“Husband number two owned a bakery,” Ruby says between bites, not even breathing hard. “I learned to pace myself for the long haul. Also, spite is a powerful motivator.”
May tries her best to keep up, but I can see the exact moment when her competitive spirit overrides her spiritual composure and her better judgment. She starts cramming malasadas into her mouth with abandon, powdered sugar flying everywhere like a pastry snowstorm, her phone forgotten as she focuses entirely on beating Ruby and proving something to herself or her followers or possibly the universe.
“This is getting out of hand,” I mutter to Lani.
“Should we stop them?” Lani asks, though she sounds more amused than concerned, like she’s watching a nature documentary about humans behaving badly.
Before I can answer, Ruby suddenly stands up, holding her last malasada like a weapon. “Victory malasada!” she shouts and hurls it into the air.
The world slows down as the malasada arcs through the tropical air, powdered sugar trailing behind it like a sugary comet marking its path across the sky. May, in her competitive frenzy and probably suffering from a dangerous sugar high, jumps up to catch it and misses spectacularly, her hands grabbing nothing but air while her momentum sends her own plate flying in the opposite direction.
Malasadas start raining down around us like some kind of biblical plague designed by a pastry chef with a delicious sense of humor. The cats leap into action, catching airborne pastries with ninja-like precision that’s honestly pretty impressive. The chickens charge in like they’re storming a beach in some kind of poultry war movie, pecking at fallen dough with military efficiency.
May’s phone is still livestreaming the entire disaster to what I can only assume is a horrified and delighted audience, and it captures every moment of the chaos as she tries to catch falling dough while maintaining her spiritual influencer image and also not falling on her face.
“My followers!” May shrieks, diving for her phone as a malasada lands directly on the screen with a wet splat. “This is going viral for all the wrong reasons! This isn’t authentic, this is catastrophic!”
The food truck owner emerges from her window like an avenging angel, face red with fury that looks genuinely terrifying. “That’s enough! You’re disturbing my other customers! Out! All of you! Out!”
“But we might be in the market for more—” I start.
“Just GO!” she shouts, waving a spatula at us like it’s a sword. “And take your circus animals with you! You’re banned! Permanently! And tell everyone you know we serve the best treats in town!”

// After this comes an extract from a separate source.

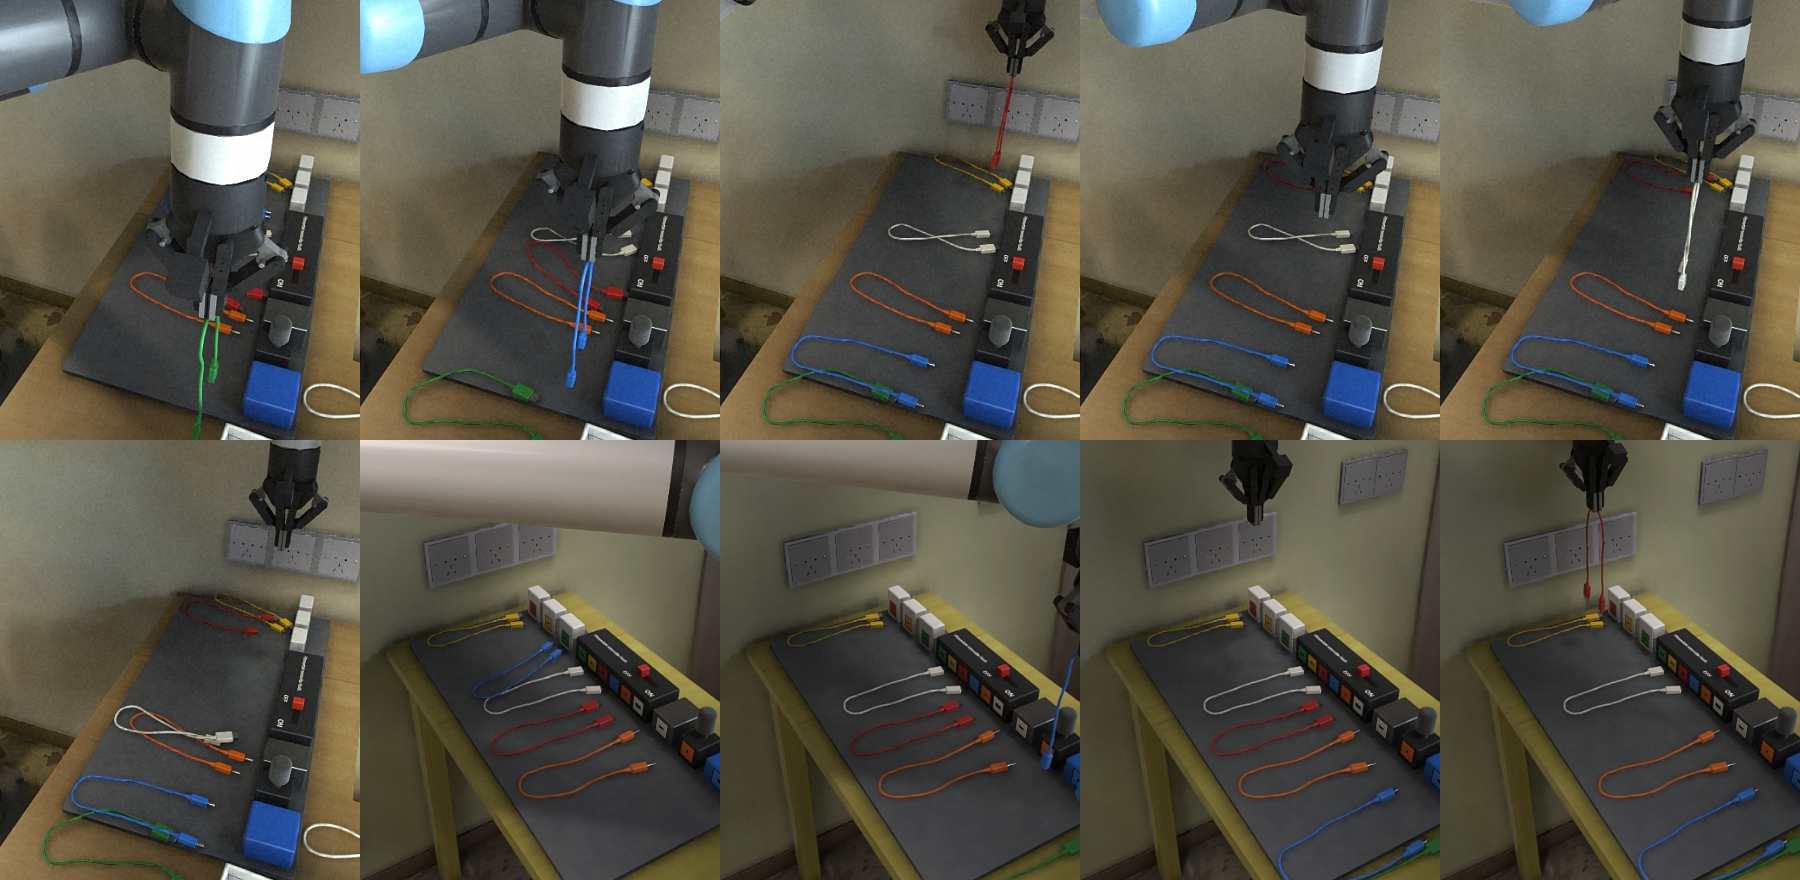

Ruby, covered head to toe in powdered sugar and looking like she’s been attacked by a confectionery monster, tries to tip the angry woman with a wilted hibiscus flower from her hair. “For your trouble,” she says solemnly, like this is a perfectly reasonable form of payment.
The woman slams her window shut with enough force to rattle the entire truck.
May storms off toward the resort, her designer athleisure now looking like she’s been in a flour explosion, her phone clutched to her chest as she tries to explain to her livestream audience that this was all part of the authentic island experience and a lesson in embracing chaos with grace, which is frankly that’s just inspirational levels of spin.
“Well,” Lani says, brushing sugar off her muumuu with the resigned efficiency of a woman who’s cleaned up worse, “that went well.”
“Speak for yourself,” I say, looking at the carnage around us—scattered malasadas, traumatized chickens, cats looking simultaneously satisfied and judgmental. “We’ve been banned from the best food truck on the island, and we didn’t even get useful information.”
“It was worth it, though,” Ruby says, grinning through her sugar coating like a deranged snowman. “Did you see her face when I threw that malasada? Pure magic.”
We start the walk back to the resort, leaving behind a trail of powdered sugar and confused poultry. The morning heat presses down on us like a rebuke, and I can already feel the sugar crystallizing in my hair like some kind of tropical punishment.
“Those cinnamon rolls, though,” Ruby sighs dreamily, having recovered from the malasada incident with remarkable speed. “I could marry those cinnamon rolls.”
“Get in line,” Lani says. “I saw them first.”
“We could have a triple wedding,” I suggest because the sugar has gone to my brain. “Very progressive.”
We look at each other, covered in sugar and regret, and a thought hits us simultaneously like lightning striking the same spot three times.
“Weshould sell them,” Ruby says.
“At the resort,” Lani adds with her entrepreneurial wheels clearly turning despite the sugar crash that’s definitely coming down the pike.
“Cinnamon rolls that good could single-handedly save our bottom line,” I finish, and for once, I actually believe something might work.
“Do you think the food truck lady would give us the recipe?” Ruby asks hopefully, like she’s forgotten the last five minutes.
“After what just happened?” Lani snorts. “I think she’d rather give us food poisoning.”
“Details,” Ruby waves dismissively, sending a small cloud of powdered sugar into the air. “We’ll figure it out. We always do.”
As we trudge back through the grass, trailing cats and powdered sugar and the faint scent of shame, I can’t help but think our next stop at Savannah’s community garden is going to feel very tame after this morning’s excitement.